Потом наступило молчание. Слышно было только, как тряпка скользит по стеклу и Шторм чешет лапой еще не просохшее ухо.
— Когда я уеду «туда», приходи навещать Дросулу, — несколько дней назад сказал Петросу Ахиллес.
У Петроса сжалось от боли сердце. Он не мог представить себе мастерскую без Ахиллеса. Но так уж повелось. Юноши, приходившие в мастерскую, один за другим уезжали «туда», и вместо них появлялись новые. Тысячу значений могло иметь это «туда». Другая работа… другой город… Но Петрос знал, что его друг уезжает куда-то далеко. Не в Египет, как дядя Ангелос, потому что Ахиллес не считал, что исход войны будет решаться в Египте. «Исход нашей борьбы будет решаться в горах», — говорил он. И в горах действовало много партизанских отрядов. Ах, если бы и его, Петроса, взял с собой Ахиллес! Когда он подрастет немного, может быть, он тоже поедет «туда». И Дросула будет волноваться за него.

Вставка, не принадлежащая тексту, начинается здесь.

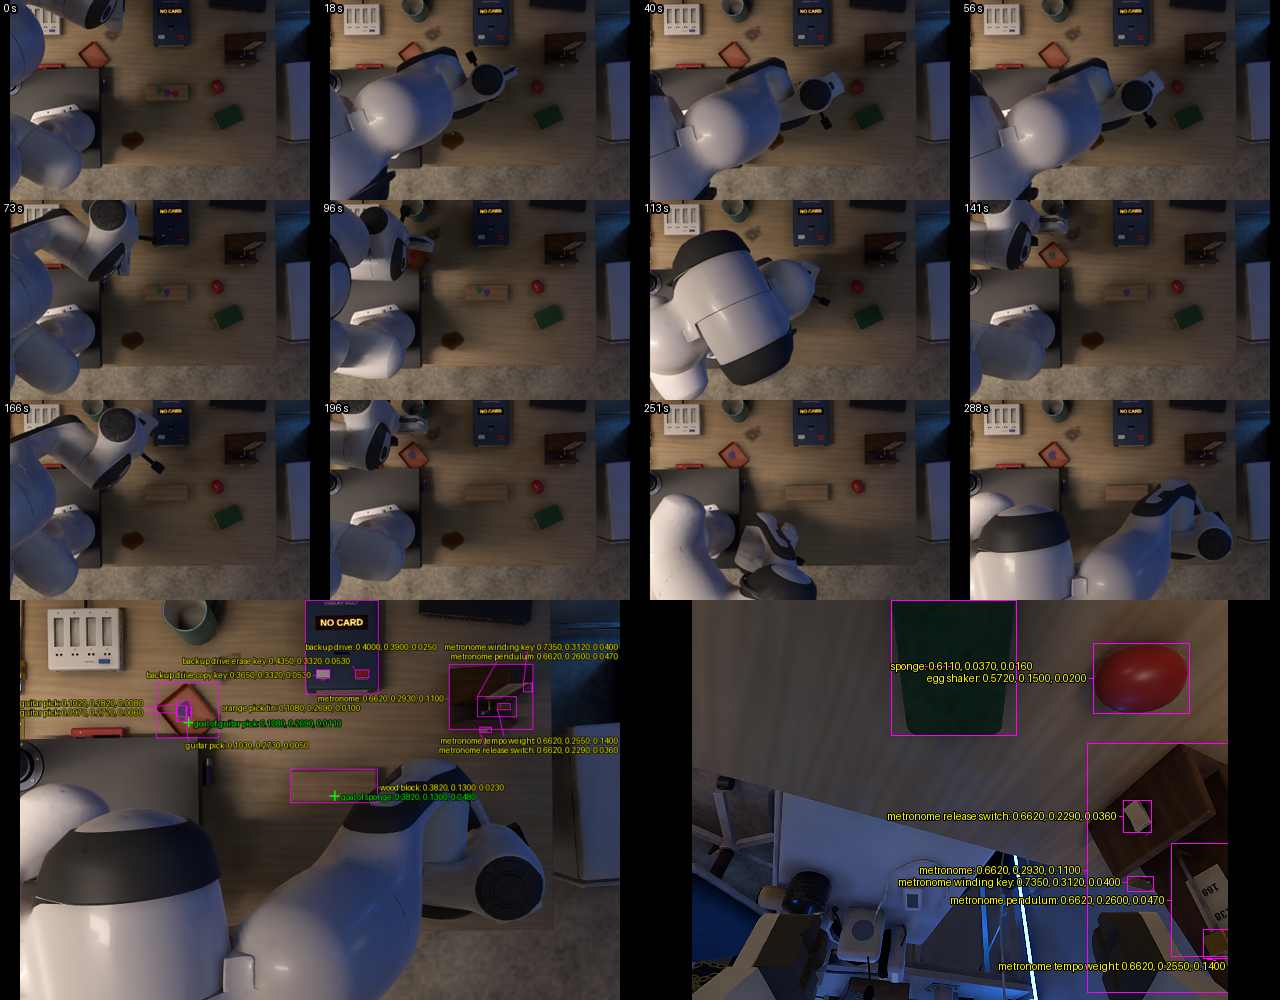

Каждый раз, когда Петрос ходил со своими друзьями на какое-нибудь задание, он чувствовал себя уверенно и спокойно. Дросула шла рядом с ним такая невозмутимая и беззаботная, с сумкой через плечо, и вдруг в самый неожиданный момент разбрасывала по улице листовки, а потом как ни в чем не бывало продолжала прогулку. Петрос не успевал и глазом моргнуть, как листовки рассыпались по тротуару.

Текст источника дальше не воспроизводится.